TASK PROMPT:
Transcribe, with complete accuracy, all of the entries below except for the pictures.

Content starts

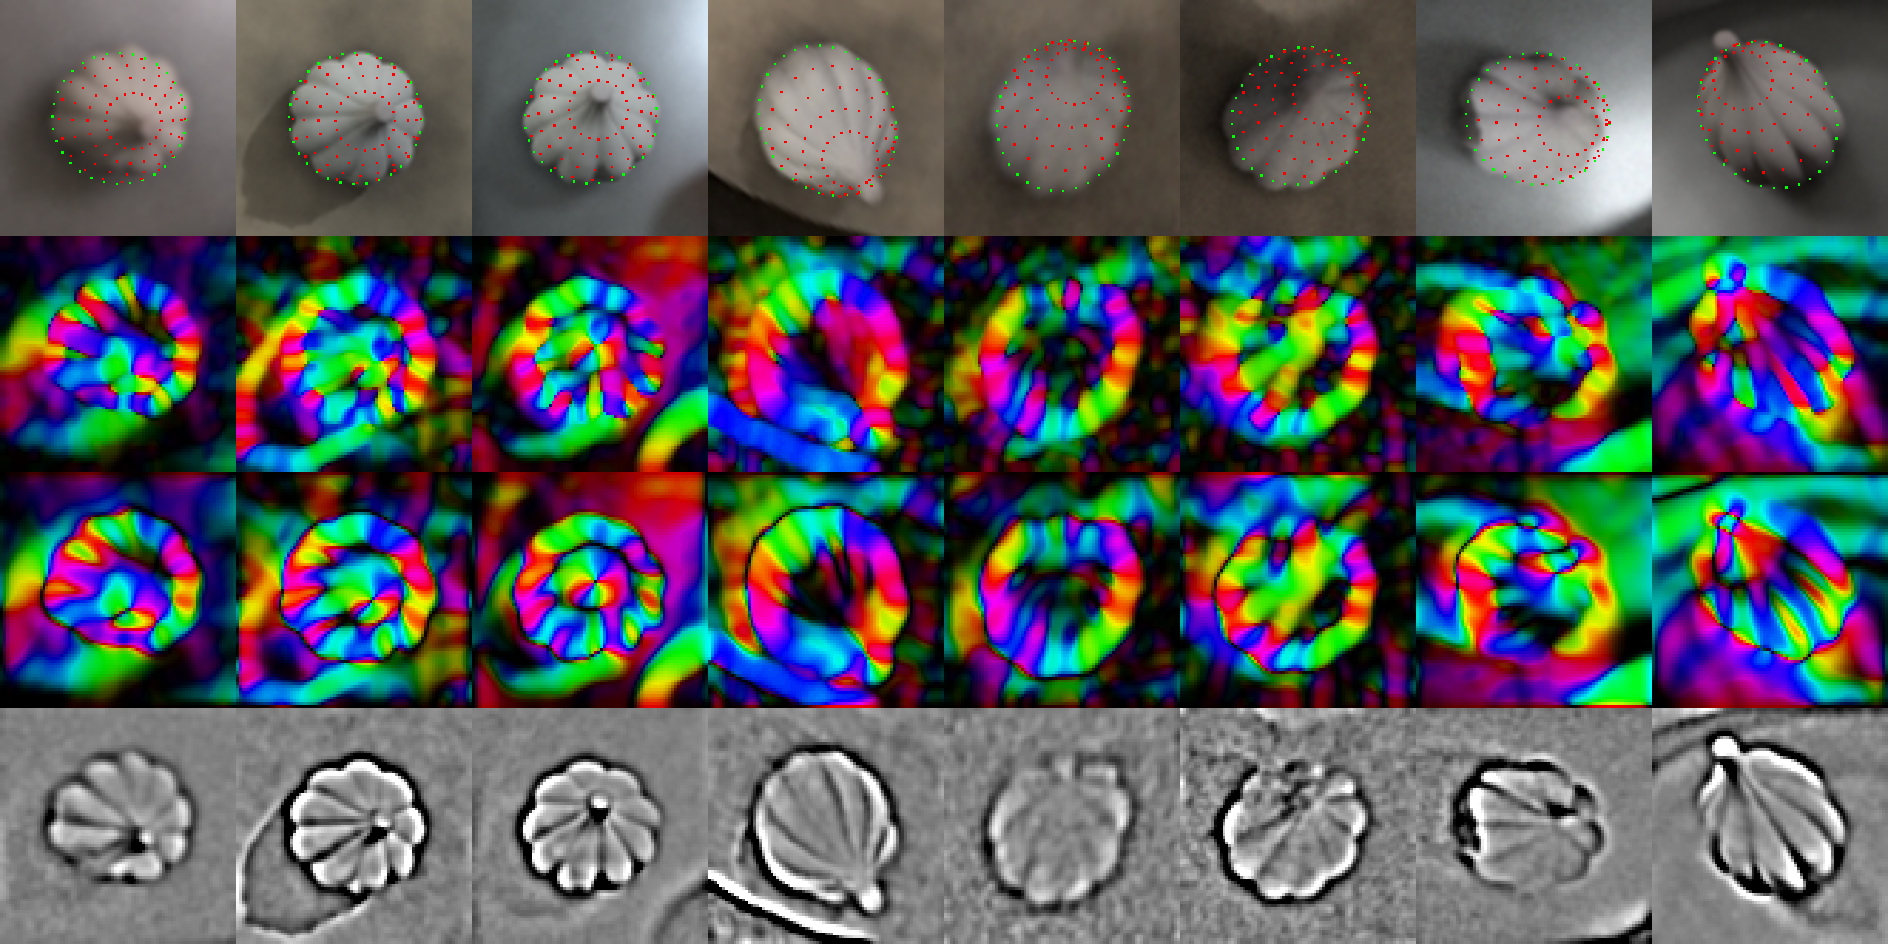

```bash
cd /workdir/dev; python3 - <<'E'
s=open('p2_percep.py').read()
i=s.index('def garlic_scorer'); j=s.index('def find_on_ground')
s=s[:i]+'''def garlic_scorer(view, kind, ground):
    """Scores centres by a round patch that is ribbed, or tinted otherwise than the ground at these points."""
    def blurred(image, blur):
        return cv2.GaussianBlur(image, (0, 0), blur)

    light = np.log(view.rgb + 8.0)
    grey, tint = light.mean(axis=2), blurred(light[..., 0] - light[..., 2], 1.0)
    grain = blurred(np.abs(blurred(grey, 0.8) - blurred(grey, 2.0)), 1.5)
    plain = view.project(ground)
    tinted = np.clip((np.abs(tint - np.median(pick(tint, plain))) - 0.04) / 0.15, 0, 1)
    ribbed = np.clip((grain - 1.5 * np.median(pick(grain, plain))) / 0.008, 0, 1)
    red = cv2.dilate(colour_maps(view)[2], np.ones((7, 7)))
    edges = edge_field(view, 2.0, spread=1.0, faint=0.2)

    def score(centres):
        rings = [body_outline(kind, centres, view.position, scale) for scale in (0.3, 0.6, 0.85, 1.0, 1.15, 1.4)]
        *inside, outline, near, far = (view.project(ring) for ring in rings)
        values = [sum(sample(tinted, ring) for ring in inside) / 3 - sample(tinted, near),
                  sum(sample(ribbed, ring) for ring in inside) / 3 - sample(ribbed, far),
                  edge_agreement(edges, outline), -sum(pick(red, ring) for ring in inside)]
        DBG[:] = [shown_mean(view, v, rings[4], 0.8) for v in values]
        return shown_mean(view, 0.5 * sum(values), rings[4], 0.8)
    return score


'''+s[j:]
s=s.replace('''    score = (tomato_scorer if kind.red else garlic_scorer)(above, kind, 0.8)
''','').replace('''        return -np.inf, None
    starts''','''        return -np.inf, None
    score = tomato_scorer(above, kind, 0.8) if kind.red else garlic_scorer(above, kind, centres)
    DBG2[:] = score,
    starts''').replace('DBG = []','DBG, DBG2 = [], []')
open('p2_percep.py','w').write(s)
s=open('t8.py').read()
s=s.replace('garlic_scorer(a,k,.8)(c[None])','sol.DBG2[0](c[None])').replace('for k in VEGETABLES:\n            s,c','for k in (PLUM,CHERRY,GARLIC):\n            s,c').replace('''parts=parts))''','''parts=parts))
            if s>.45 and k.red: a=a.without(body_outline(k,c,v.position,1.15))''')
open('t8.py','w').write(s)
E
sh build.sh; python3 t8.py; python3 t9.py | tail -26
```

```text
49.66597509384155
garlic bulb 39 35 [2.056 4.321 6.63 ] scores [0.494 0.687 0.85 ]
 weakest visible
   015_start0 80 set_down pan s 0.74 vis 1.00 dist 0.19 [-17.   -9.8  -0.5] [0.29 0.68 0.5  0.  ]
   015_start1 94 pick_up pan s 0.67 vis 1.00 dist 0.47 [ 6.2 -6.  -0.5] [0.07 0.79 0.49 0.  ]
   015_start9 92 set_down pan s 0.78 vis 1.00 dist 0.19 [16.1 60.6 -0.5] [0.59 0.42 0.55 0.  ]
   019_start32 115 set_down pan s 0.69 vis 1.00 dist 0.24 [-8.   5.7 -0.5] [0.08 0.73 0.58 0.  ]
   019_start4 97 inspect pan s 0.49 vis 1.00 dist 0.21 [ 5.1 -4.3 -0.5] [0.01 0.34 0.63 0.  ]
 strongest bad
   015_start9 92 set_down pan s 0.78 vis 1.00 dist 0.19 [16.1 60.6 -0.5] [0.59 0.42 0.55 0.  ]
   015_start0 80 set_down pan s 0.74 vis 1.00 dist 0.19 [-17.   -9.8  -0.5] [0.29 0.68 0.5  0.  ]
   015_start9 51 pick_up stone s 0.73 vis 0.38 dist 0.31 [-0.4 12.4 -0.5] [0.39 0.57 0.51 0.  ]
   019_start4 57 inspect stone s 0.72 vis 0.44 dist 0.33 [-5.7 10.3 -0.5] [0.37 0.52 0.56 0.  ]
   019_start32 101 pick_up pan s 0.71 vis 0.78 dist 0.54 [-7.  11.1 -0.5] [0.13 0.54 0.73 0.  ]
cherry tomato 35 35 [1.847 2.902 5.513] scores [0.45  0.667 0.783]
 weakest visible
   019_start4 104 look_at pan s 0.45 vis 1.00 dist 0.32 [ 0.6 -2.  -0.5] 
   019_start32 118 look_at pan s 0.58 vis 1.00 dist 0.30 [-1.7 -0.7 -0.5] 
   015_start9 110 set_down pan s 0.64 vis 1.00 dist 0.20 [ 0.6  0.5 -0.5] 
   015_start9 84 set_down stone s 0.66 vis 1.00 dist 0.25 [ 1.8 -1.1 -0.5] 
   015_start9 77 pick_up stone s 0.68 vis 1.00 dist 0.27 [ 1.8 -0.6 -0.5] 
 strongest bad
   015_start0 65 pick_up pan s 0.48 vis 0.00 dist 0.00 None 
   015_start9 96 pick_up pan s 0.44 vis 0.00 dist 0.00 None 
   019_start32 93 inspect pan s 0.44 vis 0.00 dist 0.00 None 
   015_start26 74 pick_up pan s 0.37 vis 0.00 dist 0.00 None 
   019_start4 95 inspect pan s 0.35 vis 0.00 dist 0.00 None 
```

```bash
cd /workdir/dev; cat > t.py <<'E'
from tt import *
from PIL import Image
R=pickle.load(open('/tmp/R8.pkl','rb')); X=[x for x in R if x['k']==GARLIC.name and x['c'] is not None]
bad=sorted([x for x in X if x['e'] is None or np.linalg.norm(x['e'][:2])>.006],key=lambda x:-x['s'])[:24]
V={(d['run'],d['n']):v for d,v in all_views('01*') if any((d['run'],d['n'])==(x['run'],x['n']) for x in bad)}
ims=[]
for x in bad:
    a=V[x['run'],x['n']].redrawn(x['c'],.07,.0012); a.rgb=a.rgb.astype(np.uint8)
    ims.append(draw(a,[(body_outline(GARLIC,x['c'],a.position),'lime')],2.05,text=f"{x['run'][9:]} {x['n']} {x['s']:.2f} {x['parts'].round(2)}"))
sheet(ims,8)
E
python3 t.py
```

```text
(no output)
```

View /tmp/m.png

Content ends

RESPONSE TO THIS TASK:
```bash
cd /workdir/dev; python3 - <<'E'
s=open('p2_percep.py').read()
i=s.index('def garlic_scorer'); j=s.index('def find_on_ground')
s=s[:i]+'''def garlic_scorer(view, kind, ground):
    """Scores centres by a round patch that is ribbed, or tinted otherwise than the ground at these points."""
    def blurred(image, blur):
        return cv2.GaussianBlur(image, (0, 0), blur)

    light = np.log(view.rgb + 8.0)
    grey, tint = light.mean(axis=2), blurred(light[..., 0] - light[..., 2], 1.0)
    grain = blurred(np.abs(blurred(grey, 0.8) - blurred(grey, 2.0)), 1.5)
    plain = view.project(ground)
    tinted = np.clip((np.abs(tint - np.median(pick(tint, plain))) - 0.04) / 0.15, 0, 1)
    ribbed = np.clip((grain - 1.5 * np.median(pick(grain, plain))) / 0.008, 0, 1)
    red = cv2.dilate(colour_maps(view)[2], np.ones((7, 7)))
    edges = edge_field(view, 2.0, spread=1.0, faint=0.2)

    def score(centres):
        rings = [body_outline(kind, centres, view.position, scale) for scale in (0.3, 0.6, 0.85, 1.0, 1.15, 1.4)]
        *inside, outline, near, far = (view.project(ring) for ring in rings)
        values = [sum(sample(tinted, ring) for ring in inside) / 3 - sample(tinted, near),
                  sum(sample(ribbed, ring) for ring in inside) / 3 - sample(ribbed, far),
                  edge_agreement(edges, outline), -sum(pick(red, ring) for ring in inside)]
        DBG[:] = [shown_mean(view, v, rings[4], 0.8) for v in values]
        return shown_mean(view, 0.5 * sum(values), rings[4], 0.8)
    return score


'''+s[j:]
s=s.replace('''    score = (tomato_scorer if kind.red else garlic_scorer)(above, kind, 0.8)
''','').replace('''        return -np.inf, None
    starts''','''        return -np.inf, None
    score = tomato_scorer(above, kind, 0.8) if kind.red else garlic_scorer(above, kind, centres)
    DBG2[:] = score,
    starts''').replace('DBG = []','DBG, DBG2 = [], []')
open('p2_percep.py','w').write(s)
s=open('t8.py').read()
s=s.replace('garlic_scorer(a,k,.8)(c[None])','sol.DBG2[0](c[None])').replace('for k in VEGETABLES:\n            s,c','for k in (PLUM,CHERRY,GARLIC):\n            s,c').replace('''parts=parts))''','''parts=parts))
            if s>.45 and k.red: a=a.without(body_outline(k,c,v.position,1.15))''')
open('t8.py','w').write(s)
E
sh build.sh; python3 t8.py; python3 t9.py | tail -26
```

```text
49.66597509384155
garlic bulb 39 35 [2.056 4.321 6.63 ] scores [0.494 0.687 0.85 ]
 weakest visible
   015_start0 80 set_down pan s 0.74 vis 1.00 dist 0.19 [-17.   -9.8  -0.5] [0.29 0.68 0.5  0.  ]
   015_start1 94 pick_up pan s 0.67 vis 1.00 dist 0.47 [ 6.2 -6.  -0.5] [0.07 0.79 0.49 0.  ]
   015_start9 92 set_down pan s 0.78 vis 1.00 dist 0.19 [16.1 60.6 -0.5] [0.59 0.42 0.55 0.  ]
   019_start32 115 set_down pan s 0.69 vis 1.00 dist 0.24 [-8.   5.7 -0.5] [0.08 0.73 0.58 0.  ]
   019_start4 97 inspect pan s 0.49 vis 1.00 dist 0.21 [ 5.1 -4.3 -0.5] [0.01 0.34 0.63 0.  ]
 strongest bad
   015_start9 92 set_down pan s 0.78 vis 1.00 dist 0.19 [16.1 60.6 -0.5] [0.59 0.42 0.55 0.  ]
   015_start0 80 set_down pan s 0.74 vis 1.00 dist 0.19 [-17.   -9.8  -0.5] [0.29 0.68 0.5  0.  ]
   015_start9 51 pick_up stone s 0.73 vis 0.38 dist 0.31 [-0.4 12.4 -0.5] [0.39 0.57 0.51 0.  ]
   019_start4 57 inspect stone s 0.72 vis 0.44 dist 0.33 [-5.7 10.3 -0.5] [0.37 0.52 0.56 0.  ]
   019_start32 101 pick_up pan s 0.71 vis 0.78 dist 0.54 [-7.  11.1 -0.5] [0.13 0.54 0.73 0.  ]
cherry tomato 35 35 [1.847 2.902 5.513] scores [0.45  0.667 0.783]
 weakest visible
   019_start4 104 look_at pan s 0.45 vis 1.00 dist 0.32 [ 0.6 -2.  -0.5] 
   019_start32 118 look_at pan s 0.58 vis 1.00 dist 0.30 [-1.7 -0.7 -0.5] 
   015_start9 110 set_down pan s 0.64 vis 1.00 dist 0.20 [ 0.6  0.5 -0.5] 
   015_start9 84 set_down stone s 0.66 vis 1.00 dist 0.25 [ 1.8 -1.1 -0.5] 
   015_start9 77 pick_up stone s 0.68 vis 1.00 dist 0.27 [ 1.8 -0.6 -0.5] 
 strongest bad
   015_start0 65 pick_up pan s 0.48 vis 0.00 dist 0.00 None 
   015_start9 96 pick_up pan s 0.44 vis 0.00 dist 0.00 None 
   019_start32 93 inspect pan s 0.44 vis 0.00 dist 0.00 None 
   015_start26 74 pick_up pan s 0.37 vis 0.00 dist 0.00 None 
   019_start4 95 inspect pan s 0.35 vis 0.00 dist 0.00 None 
```

```bash
cd /workdir/dev; cat > t.py <<'E'
from tt import *
from PIL import Image
R=pickle.load(open('/tmp/R8.pkl','rb')); X=[x for x in R if x['k']==GARLIC.name and x['c'] is not None]
bad=sorted([x for x in X if x['e'] is None or np.linalg.norm(x['e'][:2])>.006],key=lambda x:-x['s'])[:24]
V={(d['run'],d['n']):v for d,v in all_views('01*') if any((d['run'],d['n'])==(x['run'],x['n']) for x in bad)}
ims=[]
for x in bad:
    a=V[x['run'],x['n']].redrawn(x['c'],.07,.0012); a.rgb=a.rgb.astype(np.uint8)
    ims.append(draw(a,[(body_outline(GARLIC,x['c'],a.position),'lime')],2.05,text=f"{x['run'][9:]} {x['n']} {x['s']:.2f} {x['parts'].round(2)}"))
sheet(ims,8)
E
python3 t.py
```

```text
(no output)
```

View /tmp/m.png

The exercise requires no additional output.